All items used in the forced-choice experiment were either fragments of verbs or fragments of verbs that were followed by (fragments of) pronouns from this corpus. All items were excised with Praat (Boersma and Weenink, 2013). For deleted /t/ items, fragments were extracted from the paradigms that included the vowel of the verb stem, followed by /s/, and the subsequent word could begin in either [si] (from sie “she/they”) or /vi/ (from wir—“we”)4. This procedure ensured that the items did not sound word-like. Therefore, possible /t/-decisions for /t/-deleted items (henceforth Øt-items) were not based on lexical influence, where listeners could have reconstructed a /t/ more often in order to create an existing word form in German (e.g., Ganong, 1980; Mitterer and Tuinman, 2012).
In a pretest, 93 Øt-items from the corpus were presented to 5 listeners for transliteration, all were students of the institute of Phonetics in Frankfurt. They were asked to write down what they heard, and had 4 s to give a transcription for every item, which they could listen to only once. The instructions were kept very simple (i.e., “write down what you think you heard”), without mentioning the segment /t/ or any reduction process or the fact that they were excised from verb paradigm productions. For the experiment reported here, 30 items which were transliterated without /t/ were used (i.e., an item counted as being transliterated by all listeners without /t/ when it was written with neither “t” nor “z”)5. This procedure ensured that items were used which were rated /t/-less when no close attention was paid to the segment /t/.

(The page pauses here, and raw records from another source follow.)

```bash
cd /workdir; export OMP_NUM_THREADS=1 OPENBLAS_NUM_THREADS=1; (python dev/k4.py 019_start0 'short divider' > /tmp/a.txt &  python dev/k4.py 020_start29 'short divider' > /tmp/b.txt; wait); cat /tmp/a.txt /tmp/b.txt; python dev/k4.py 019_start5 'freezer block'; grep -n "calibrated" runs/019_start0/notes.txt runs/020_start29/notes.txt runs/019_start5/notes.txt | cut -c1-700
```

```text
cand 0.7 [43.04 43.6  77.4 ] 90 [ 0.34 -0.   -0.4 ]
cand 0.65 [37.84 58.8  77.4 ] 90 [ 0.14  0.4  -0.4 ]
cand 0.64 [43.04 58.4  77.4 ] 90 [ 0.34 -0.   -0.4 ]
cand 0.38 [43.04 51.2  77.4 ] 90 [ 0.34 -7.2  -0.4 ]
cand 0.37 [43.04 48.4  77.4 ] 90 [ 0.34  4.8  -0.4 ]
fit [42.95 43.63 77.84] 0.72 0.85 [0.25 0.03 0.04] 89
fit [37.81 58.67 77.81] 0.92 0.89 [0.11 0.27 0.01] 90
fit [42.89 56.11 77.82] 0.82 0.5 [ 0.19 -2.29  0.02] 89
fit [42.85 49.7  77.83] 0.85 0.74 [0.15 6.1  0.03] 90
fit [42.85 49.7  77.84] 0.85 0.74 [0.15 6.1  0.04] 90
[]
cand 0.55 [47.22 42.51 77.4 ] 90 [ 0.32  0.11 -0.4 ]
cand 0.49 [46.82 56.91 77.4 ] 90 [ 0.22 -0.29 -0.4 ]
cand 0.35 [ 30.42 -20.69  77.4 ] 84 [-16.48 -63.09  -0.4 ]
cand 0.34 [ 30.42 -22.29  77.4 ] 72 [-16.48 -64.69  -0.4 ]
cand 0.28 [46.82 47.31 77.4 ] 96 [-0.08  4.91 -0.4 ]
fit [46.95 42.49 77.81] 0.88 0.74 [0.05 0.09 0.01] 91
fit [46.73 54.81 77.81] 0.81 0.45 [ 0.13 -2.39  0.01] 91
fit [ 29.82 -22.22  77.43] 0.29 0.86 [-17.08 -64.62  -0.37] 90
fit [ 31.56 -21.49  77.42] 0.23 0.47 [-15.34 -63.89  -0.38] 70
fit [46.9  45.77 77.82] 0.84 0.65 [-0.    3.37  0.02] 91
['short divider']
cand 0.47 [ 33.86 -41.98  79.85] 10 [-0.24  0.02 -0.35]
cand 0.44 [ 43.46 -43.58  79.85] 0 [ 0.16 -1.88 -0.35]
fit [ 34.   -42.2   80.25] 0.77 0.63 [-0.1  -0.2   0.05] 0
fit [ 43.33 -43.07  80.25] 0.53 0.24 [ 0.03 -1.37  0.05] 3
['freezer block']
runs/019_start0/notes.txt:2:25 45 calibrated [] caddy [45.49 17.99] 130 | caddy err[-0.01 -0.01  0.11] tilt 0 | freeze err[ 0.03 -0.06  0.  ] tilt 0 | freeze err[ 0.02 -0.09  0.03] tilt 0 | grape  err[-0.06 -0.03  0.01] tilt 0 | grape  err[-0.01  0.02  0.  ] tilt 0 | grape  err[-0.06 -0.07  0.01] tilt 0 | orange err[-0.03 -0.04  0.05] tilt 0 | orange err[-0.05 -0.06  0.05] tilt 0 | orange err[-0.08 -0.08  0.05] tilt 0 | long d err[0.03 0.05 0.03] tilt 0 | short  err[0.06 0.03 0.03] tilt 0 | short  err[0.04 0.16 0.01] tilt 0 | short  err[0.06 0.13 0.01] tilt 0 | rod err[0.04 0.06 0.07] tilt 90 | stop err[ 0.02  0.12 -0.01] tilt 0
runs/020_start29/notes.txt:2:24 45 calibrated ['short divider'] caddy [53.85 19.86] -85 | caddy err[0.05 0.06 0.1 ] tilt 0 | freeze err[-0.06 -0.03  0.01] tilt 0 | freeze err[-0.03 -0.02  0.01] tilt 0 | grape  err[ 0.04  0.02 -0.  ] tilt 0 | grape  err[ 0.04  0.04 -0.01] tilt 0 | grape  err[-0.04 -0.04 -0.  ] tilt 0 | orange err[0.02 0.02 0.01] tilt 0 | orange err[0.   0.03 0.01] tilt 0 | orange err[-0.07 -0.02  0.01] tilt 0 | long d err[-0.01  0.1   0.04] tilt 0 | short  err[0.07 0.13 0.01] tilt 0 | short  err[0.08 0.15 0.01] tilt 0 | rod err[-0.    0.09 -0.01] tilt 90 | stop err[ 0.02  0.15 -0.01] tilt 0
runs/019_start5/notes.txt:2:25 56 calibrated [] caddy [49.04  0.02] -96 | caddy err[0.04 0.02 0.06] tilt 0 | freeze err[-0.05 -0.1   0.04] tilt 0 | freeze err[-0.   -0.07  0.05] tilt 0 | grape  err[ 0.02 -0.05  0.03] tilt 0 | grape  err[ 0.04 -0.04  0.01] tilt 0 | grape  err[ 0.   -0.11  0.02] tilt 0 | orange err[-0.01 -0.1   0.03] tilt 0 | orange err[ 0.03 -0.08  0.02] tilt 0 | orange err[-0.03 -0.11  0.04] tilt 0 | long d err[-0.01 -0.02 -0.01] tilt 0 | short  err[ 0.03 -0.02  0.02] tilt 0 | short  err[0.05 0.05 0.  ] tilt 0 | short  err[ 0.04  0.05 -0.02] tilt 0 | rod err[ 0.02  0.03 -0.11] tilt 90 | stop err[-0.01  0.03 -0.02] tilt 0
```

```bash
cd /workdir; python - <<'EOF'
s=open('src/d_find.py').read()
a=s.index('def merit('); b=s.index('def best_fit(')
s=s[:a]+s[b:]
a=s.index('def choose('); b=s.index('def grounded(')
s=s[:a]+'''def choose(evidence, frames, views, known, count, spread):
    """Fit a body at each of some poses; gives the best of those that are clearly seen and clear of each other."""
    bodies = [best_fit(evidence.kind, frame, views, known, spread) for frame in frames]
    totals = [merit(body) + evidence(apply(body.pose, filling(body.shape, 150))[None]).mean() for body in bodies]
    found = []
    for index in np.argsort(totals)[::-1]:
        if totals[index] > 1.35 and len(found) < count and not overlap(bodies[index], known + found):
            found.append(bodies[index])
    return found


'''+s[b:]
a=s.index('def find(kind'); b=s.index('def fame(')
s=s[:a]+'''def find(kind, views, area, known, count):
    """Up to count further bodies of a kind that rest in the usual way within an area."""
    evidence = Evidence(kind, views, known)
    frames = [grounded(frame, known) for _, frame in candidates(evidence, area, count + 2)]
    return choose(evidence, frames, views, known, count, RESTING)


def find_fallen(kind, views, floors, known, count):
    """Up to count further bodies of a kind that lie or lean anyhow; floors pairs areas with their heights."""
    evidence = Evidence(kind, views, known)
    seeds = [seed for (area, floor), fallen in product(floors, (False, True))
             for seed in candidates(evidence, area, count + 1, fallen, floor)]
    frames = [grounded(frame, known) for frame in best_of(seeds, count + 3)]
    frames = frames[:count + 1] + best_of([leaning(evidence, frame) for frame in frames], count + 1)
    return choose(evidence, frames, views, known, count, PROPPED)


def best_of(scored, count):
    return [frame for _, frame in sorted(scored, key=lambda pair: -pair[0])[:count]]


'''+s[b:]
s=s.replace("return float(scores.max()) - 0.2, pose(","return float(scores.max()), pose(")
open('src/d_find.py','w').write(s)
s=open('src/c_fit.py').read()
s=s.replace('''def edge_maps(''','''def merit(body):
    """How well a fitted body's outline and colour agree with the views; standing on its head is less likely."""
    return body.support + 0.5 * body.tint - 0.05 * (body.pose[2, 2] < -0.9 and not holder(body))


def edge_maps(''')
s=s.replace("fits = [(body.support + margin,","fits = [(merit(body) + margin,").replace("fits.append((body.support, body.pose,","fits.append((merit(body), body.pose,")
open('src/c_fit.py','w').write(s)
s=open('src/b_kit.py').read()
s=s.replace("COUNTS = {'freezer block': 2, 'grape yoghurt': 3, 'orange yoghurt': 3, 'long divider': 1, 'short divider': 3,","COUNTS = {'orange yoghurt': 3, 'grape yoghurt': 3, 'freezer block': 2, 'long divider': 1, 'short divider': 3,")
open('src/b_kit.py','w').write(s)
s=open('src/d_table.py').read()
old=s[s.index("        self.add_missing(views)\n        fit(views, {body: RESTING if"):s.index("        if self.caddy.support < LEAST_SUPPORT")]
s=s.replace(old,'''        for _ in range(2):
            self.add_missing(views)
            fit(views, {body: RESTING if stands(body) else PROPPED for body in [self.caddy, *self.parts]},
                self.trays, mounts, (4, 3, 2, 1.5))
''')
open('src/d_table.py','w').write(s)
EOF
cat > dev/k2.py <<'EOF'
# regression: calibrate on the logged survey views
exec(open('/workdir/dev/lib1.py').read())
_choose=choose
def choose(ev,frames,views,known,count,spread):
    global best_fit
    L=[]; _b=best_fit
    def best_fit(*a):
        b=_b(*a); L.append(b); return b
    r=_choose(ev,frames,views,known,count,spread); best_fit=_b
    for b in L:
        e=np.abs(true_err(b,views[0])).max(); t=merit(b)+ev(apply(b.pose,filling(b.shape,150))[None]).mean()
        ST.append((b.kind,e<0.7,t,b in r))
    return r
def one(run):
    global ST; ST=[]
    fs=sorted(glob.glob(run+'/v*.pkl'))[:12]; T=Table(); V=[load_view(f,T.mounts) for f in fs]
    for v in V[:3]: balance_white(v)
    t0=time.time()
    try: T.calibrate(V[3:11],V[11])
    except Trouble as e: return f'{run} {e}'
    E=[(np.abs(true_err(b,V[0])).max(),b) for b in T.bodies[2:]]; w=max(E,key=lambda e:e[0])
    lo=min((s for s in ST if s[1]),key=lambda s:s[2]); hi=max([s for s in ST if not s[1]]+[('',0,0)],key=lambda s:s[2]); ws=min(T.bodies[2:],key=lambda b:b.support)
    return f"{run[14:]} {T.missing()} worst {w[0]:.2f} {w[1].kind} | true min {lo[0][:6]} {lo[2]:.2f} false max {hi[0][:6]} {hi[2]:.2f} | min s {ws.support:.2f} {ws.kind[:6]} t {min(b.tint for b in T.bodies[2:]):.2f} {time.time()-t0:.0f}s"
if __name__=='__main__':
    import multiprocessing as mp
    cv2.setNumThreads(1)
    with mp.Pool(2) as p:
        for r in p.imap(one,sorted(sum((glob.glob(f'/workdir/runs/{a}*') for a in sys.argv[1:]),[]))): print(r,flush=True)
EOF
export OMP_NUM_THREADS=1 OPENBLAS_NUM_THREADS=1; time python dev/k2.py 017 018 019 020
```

For the experiment, a total of 180 stimuli were excised from this verb paradigm production corpus (Table 1 gives an overview over the segmental make-up of the stimuli). Overall, 90 of these items had a /t/ present (+t-items). These were 45 stimuli with a /t/ (t-items) intervocalically, such as [aːtə], a fragment based on braten (“fry-INF”), and further 45 stimuli which had /t/ occurring in an /s/ context, that is, a /ts/ (which also counted as a /t/) like in [iːstsi] from “… fliehst, sie …” (“flee 2nd PERS. SG., she”) (ts-items). Note that the affricate /ts/ is a phoneme of German which is written “z” in orthography (see also footnote 5). The segment sequence [ts] in the ts-items could possibly also interpreted as an affricate, which could have repercussions for the results (see section Results and Discussion and Conclusions). However, these items were included in order to have [s] present in all experimental conditions and not only in the −t and Øt conditions. Furthermore, the inclusion of these items is very close to the segmental and syllabic structure of the Øt-items. Then there were 60 items without an underlying /t/ (−t-items). These were 30 stimuli which had a fricative /s/ or /z/ preceded and followed by a vowel (s-items) such as [iːsə] excised from flieβen (“flow-INF”) and 30 stimuli which had another consonant (e.g., /n/), intervocalically (n-items) such as [anə] which was part of bannen (“ban-INF”). Finally, the third group (30 stimuli) had the /t/ deleted (Øt-items). One example is a fragment from the paradigm where in “… fliehst, er … ” (“flee 2nd PERS. SG., he”) the /t/ was deleted and the fragment was [iːse]. By definition, in the Øt-items, /t/ was deleted word finally and followed by either a consonant (/v/ or /s/), or by a vowel if the deletion lead to a sequence of two /ss/ where no boundaries between the segments could be established which were treated as one single /s/. As can be seen in Table 1, the number of +t-items is higher than the number of −t-items. Because the Øt-items were transcribed without “t” in the pretest, and we did not know to what extent German listeners would be reconstructing “t,” we counted these as instances of t-less items as well. This led to 90 items with “t” and 90 items without “t.”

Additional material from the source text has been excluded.